Why are you more likely to die
in a car crash when the road conditions are good compared with
when they are bad?
The data for road fatalaties in both the US and Europe is very curious.
The month in which there are fewest fatalities is February followed by
January. In other words, there are fewest fatalities when the
weather is at its worst and when presumably the roads are at their most
dangerous. If you apply traditional statistical regression
techniques using this available data you will end up with a simple
model like THIS:
Colder months yield fewer fatalities. Now as a purely predictive model
you could argue that this is not too bad. But for risk management it is
useless, because it provides no explanatory power at all. In fact, from
a risk perspective this model would provide totally irrational
information since it would suggest that if you want to minimise your
probability of dying in a car crash you should do your driving when the
roads are at their most dangerous.
What we know is that there are a number of causal factors which do much
to explain the apparently strange statistical observations.
Clearly the season influences
whether the weather is good or not, and both this and the season
influence whether road
conditions are good.
When the road conditions are bad
people tend to drive
slower.
The danger level is at
its highest when people are driving fast and the road conditions are
bad.
Both the season and the weather
influence the number of
journeys made - people generally make more journeys in
summer and will generally drive less when wearther conditions are bad.
The actual
number of fatalities is influenced not just by the danger level but by
the number of journeys. If relatively few people are driving, albeit
dangerously, there will be relatively few fatalities.
Using this kind of model, which happens to be an example of Bayesian
Network, we can not just fully explain the statistical
observations but also use it to make sensible decisions about risk.
Notice that with each variable are the probabilities.
At this point we haven't entered any observations in the model, so what
we have above are called the prior probabilities. For example, the
prior probability that the weather is good is 63% and all the seasons
have equal probabilities. The prior probability of high number of fatal
accidents is 46%.
Now let’s enter some observations. Let’s first see
what happens in winter.
Notice how all the probabilities change. In winter road conditions are
more likely to be bad, but this means that people tend to drive slower.
Also fewer journeys are made in winter. The impact of this is that the
probability of high number of fatal accidents has dropped to 43%.

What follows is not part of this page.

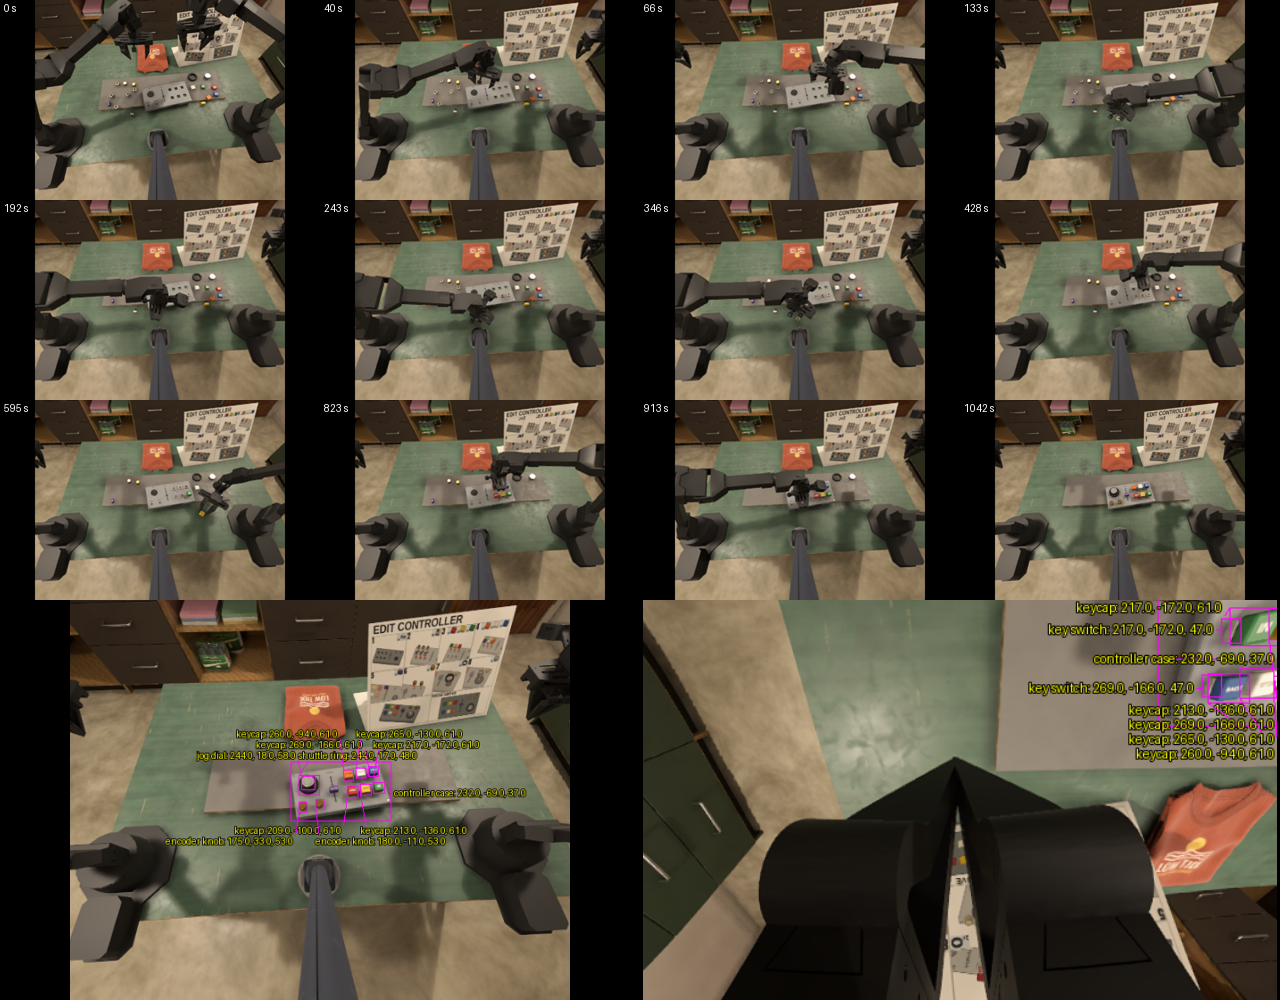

Now compare what happens in summer.
Road conditions are better but this means people drive faster. There
are also more journeys. These factors explain why we now see an
increase in the probability of high fatalities to 50%. This explains the
strange statistical results but doesn't help us with risk
reduction.
The only things we directly control ourselves are the speed we drive
and the number of journeys we make. Let’s suppose that,
irrespective of the time of year, we all drive fast and make
a lot of journeys:
Notice how the probability of
fatalities increases again to 61%. However, now compare the
situation between summer and winter. In summer the road
conditions are less likely to be bad so we see a drop to 59% in high
fatalitiy prob. In winter
road conditions are worse and the probability increases to
65%.
Driving fast and
often (Summer)
Driving fast and often
Winter
This tells us that if we do not alter our driving habits then
fatalities are more likely in winter than summer - exactly the
opposite of what the naïve model was telling us.